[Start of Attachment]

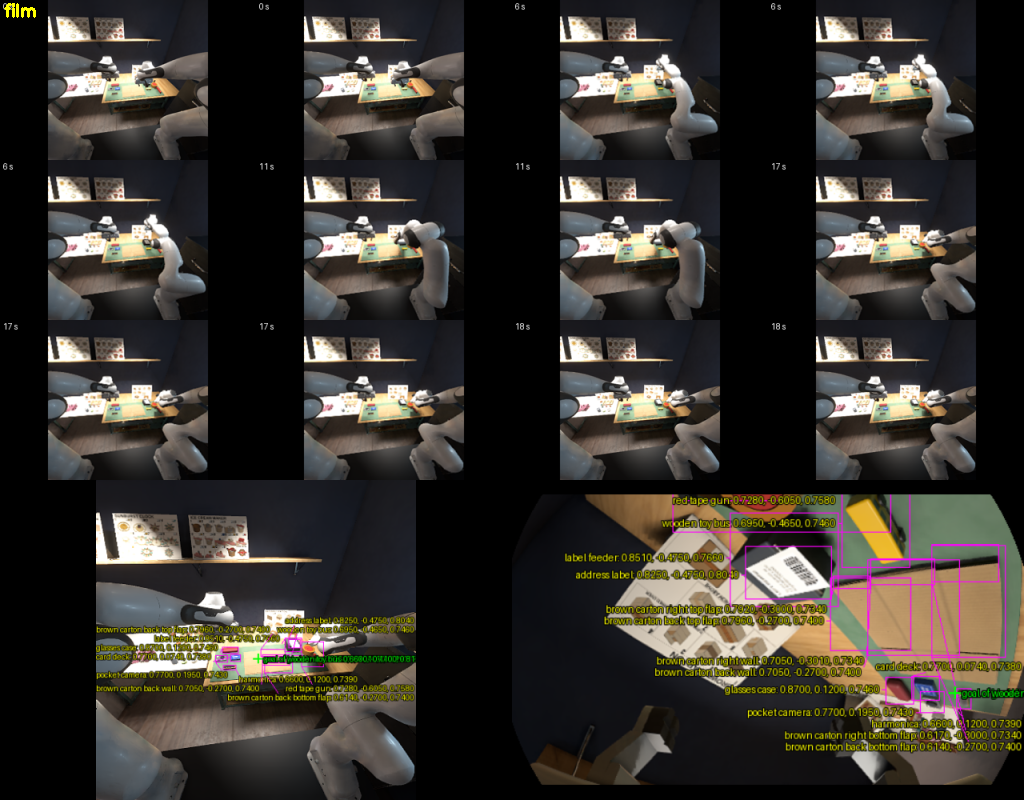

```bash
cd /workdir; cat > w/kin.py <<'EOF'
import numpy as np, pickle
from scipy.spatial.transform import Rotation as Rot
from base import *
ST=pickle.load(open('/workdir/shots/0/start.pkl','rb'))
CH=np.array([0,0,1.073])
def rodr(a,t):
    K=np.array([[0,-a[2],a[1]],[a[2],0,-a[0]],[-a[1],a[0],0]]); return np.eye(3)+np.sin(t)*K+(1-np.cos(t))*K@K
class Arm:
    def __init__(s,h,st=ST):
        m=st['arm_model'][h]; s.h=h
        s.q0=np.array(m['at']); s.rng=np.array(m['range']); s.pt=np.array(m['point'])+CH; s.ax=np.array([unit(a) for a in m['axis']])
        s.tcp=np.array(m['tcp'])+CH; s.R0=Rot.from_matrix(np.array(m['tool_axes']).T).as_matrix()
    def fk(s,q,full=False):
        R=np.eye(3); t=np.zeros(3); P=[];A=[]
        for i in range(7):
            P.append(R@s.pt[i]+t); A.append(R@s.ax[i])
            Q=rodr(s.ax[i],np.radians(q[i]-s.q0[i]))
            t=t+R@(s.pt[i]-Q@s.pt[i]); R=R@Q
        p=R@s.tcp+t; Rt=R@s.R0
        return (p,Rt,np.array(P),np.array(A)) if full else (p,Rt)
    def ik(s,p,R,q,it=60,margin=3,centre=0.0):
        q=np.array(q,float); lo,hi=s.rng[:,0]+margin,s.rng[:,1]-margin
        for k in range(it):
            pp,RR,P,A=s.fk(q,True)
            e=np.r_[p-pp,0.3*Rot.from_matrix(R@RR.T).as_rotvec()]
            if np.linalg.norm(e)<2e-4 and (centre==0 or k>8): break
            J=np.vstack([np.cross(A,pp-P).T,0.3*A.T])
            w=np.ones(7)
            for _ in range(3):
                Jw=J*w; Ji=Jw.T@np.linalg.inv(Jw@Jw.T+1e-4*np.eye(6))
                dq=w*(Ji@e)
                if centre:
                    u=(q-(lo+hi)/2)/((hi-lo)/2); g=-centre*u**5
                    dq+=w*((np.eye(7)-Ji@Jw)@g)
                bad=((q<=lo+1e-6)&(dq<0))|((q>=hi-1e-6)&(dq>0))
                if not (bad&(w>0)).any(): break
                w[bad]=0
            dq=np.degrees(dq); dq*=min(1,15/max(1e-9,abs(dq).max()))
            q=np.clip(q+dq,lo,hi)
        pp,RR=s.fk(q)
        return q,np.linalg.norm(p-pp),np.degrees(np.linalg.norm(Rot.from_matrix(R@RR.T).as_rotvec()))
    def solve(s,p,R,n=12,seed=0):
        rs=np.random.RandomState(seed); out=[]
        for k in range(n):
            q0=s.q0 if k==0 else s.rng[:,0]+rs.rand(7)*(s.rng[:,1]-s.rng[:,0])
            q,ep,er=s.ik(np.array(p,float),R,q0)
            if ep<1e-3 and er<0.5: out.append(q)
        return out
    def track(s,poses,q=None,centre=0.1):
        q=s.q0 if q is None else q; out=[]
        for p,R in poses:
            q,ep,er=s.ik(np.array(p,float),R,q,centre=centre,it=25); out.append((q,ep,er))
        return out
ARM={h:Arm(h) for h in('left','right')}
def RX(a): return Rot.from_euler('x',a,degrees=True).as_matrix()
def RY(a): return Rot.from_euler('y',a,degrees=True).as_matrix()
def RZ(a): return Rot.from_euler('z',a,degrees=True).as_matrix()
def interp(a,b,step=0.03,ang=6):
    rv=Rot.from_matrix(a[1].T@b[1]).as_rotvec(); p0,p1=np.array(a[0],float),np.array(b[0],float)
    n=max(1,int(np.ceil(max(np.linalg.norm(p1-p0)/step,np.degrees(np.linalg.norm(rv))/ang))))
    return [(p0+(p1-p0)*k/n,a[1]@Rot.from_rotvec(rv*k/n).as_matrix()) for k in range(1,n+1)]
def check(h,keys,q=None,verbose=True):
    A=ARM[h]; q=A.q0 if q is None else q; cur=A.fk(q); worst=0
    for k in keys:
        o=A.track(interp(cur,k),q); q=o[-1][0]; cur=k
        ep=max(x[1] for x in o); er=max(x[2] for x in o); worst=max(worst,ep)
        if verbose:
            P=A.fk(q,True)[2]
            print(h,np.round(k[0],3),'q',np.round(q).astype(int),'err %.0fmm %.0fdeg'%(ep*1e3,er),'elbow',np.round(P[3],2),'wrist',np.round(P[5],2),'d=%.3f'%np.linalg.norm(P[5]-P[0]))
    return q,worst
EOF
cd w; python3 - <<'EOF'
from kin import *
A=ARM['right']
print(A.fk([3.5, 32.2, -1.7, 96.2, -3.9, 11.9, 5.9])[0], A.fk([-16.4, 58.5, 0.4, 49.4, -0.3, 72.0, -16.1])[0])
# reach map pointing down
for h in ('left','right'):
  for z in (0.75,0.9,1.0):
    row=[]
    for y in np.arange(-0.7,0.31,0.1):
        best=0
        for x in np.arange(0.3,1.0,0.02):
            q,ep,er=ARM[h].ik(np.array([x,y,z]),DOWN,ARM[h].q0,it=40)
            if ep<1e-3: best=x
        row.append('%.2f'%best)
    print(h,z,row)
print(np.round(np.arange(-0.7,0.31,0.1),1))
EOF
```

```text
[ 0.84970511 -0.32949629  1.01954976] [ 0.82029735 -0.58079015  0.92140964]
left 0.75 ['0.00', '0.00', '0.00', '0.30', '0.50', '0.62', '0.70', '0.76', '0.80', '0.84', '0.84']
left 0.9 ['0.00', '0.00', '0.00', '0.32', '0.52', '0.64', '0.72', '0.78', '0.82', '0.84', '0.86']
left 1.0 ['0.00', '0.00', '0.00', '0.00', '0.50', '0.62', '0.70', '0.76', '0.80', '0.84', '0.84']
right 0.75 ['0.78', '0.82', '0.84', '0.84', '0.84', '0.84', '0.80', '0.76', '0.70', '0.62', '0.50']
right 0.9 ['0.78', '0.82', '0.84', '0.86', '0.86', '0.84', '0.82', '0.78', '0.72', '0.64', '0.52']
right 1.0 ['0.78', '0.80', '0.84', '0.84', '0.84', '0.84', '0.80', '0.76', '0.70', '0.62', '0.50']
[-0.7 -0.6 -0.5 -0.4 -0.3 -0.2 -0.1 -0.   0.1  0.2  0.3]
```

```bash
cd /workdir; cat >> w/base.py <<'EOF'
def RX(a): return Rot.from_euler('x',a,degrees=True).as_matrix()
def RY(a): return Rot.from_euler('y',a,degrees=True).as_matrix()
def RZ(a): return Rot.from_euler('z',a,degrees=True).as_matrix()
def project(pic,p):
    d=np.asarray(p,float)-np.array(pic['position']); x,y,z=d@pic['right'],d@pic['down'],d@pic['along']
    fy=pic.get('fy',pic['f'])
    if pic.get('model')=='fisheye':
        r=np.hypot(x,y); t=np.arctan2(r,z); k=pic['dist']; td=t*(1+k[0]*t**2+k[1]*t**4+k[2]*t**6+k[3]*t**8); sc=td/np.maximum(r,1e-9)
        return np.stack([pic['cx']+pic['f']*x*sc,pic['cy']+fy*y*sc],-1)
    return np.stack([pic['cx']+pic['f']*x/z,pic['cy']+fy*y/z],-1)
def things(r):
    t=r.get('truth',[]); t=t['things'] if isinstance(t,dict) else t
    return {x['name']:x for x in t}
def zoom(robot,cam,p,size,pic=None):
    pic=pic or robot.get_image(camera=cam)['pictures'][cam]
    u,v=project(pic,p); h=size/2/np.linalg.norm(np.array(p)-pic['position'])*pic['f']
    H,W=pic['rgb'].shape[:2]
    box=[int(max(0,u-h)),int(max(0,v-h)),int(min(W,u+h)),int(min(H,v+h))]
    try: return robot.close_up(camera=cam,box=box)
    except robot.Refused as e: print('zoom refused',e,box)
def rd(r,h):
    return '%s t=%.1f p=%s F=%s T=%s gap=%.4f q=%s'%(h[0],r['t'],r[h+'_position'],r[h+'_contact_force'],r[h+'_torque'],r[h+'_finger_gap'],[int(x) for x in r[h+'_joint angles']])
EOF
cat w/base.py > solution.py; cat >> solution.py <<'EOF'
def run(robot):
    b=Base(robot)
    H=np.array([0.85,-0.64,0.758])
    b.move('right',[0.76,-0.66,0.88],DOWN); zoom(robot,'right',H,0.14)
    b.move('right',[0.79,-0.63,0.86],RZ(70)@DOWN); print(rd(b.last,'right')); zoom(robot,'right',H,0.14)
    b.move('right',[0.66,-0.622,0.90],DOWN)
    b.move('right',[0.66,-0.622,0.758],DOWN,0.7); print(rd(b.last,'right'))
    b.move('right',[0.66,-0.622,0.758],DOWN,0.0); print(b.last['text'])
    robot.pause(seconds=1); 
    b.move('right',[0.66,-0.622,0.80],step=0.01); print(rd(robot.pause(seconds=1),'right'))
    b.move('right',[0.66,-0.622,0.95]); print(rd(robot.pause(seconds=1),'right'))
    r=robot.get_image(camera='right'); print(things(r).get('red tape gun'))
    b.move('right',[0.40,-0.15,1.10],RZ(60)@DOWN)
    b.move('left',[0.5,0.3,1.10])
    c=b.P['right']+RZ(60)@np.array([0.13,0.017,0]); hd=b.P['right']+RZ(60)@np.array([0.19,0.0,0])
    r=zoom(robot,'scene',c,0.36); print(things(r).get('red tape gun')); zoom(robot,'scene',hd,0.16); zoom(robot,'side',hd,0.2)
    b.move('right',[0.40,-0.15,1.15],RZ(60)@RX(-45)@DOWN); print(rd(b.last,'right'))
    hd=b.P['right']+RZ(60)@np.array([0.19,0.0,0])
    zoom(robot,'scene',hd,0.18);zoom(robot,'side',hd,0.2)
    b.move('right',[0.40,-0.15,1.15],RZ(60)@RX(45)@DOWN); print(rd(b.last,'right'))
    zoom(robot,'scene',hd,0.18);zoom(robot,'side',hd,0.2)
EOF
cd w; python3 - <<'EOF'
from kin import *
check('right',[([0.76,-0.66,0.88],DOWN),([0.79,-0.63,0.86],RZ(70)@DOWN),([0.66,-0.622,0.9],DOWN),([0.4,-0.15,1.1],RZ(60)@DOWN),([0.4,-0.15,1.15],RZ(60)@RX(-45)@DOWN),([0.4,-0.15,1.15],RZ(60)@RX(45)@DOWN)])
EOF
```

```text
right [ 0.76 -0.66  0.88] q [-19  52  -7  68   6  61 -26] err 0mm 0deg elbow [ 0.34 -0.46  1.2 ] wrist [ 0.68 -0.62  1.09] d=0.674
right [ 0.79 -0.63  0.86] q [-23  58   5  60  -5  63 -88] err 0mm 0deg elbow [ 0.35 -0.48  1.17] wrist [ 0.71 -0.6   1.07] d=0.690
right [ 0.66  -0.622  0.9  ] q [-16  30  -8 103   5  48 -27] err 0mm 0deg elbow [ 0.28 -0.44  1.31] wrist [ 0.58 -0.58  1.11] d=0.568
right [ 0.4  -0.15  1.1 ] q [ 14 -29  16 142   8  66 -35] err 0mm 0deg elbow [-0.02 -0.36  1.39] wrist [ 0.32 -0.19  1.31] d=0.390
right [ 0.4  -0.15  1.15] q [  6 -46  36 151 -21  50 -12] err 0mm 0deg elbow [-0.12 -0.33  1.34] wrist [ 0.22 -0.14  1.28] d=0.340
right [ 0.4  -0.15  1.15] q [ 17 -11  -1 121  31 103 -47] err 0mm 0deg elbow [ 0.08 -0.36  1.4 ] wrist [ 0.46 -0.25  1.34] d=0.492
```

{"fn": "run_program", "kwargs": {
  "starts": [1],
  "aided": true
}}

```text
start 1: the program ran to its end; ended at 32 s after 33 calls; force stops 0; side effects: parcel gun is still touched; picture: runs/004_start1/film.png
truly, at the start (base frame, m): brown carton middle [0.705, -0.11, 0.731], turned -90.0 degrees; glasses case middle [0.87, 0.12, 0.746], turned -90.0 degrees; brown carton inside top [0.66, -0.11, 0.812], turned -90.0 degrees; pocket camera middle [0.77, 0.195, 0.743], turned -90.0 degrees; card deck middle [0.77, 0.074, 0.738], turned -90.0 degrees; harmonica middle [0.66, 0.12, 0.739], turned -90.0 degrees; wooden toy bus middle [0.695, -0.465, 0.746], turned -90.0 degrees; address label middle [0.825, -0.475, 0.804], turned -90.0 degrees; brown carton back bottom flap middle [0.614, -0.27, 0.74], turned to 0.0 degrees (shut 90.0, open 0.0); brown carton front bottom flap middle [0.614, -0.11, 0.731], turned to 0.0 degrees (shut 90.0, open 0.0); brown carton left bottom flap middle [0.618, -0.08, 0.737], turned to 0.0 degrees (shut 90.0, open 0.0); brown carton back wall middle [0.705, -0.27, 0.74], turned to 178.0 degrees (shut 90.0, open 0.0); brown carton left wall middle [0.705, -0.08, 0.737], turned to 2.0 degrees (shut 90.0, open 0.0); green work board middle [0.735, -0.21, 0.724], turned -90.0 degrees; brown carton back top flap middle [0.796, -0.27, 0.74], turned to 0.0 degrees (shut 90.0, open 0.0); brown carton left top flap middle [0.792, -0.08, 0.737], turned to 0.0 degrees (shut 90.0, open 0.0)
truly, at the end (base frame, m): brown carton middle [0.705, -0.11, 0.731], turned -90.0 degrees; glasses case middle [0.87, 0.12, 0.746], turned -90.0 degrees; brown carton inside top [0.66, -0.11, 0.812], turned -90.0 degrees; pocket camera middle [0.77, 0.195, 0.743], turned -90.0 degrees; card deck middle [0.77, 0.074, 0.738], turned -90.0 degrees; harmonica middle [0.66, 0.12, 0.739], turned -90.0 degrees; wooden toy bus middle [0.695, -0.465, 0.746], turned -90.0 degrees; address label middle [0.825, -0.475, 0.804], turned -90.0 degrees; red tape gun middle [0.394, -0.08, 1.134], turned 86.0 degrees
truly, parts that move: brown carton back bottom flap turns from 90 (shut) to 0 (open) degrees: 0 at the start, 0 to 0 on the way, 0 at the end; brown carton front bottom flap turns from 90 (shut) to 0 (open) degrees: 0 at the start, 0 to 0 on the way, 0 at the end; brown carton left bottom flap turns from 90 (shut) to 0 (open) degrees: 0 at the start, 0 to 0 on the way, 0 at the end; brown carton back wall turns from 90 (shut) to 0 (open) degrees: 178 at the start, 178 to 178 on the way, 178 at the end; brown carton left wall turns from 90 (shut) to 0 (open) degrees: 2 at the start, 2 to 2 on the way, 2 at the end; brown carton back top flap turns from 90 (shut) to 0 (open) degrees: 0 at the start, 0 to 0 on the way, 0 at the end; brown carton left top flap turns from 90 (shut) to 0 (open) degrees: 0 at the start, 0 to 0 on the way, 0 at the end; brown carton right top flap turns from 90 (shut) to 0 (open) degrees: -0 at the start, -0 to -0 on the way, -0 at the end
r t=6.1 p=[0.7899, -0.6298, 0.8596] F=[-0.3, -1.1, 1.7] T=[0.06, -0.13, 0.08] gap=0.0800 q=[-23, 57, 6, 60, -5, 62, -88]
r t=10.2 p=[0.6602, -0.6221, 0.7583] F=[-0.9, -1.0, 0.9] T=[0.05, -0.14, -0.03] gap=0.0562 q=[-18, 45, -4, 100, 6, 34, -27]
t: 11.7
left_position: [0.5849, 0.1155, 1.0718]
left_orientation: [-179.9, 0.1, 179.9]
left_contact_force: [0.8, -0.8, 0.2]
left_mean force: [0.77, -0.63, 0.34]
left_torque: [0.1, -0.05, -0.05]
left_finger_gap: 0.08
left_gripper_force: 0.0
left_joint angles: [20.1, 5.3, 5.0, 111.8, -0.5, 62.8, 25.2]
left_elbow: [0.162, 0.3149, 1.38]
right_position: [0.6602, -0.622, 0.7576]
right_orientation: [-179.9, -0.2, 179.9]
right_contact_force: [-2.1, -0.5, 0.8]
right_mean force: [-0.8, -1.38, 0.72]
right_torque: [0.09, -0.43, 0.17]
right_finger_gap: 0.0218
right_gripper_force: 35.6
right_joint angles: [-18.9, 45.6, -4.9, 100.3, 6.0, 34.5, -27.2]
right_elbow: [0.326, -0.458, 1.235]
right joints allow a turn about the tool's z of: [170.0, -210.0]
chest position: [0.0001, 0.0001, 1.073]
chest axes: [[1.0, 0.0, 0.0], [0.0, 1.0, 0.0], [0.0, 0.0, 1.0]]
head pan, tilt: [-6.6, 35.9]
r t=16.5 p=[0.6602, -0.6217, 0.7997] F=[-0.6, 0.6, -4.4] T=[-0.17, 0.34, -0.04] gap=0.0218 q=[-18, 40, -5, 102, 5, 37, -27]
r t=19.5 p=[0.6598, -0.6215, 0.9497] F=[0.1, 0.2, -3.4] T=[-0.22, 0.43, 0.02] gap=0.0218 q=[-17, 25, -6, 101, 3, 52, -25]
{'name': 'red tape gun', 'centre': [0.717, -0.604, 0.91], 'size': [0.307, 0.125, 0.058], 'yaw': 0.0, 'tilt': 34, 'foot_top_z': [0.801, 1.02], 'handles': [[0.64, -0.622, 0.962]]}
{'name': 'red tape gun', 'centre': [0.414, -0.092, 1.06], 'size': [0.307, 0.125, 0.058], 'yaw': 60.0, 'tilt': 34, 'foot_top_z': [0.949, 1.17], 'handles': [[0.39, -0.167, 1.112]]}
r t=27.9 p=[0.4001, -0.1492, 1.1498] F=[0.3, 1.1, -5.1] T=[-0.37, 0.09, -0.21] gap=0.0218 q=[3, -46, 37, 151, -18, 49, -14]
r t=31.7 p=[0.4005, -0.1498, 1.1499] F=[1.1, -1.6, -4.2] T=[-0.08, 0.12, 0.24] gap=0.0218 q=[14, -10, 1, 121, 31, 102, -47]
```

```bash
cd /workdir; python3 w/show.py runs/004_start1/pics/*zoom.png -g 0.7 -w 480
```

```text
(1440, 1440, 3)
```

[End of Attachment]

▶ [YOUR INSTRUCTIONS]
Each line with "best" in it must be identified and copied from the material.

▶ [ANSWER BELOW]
        best=0
            if ep<1e-3: best=x
        row.append('%.2f'%best)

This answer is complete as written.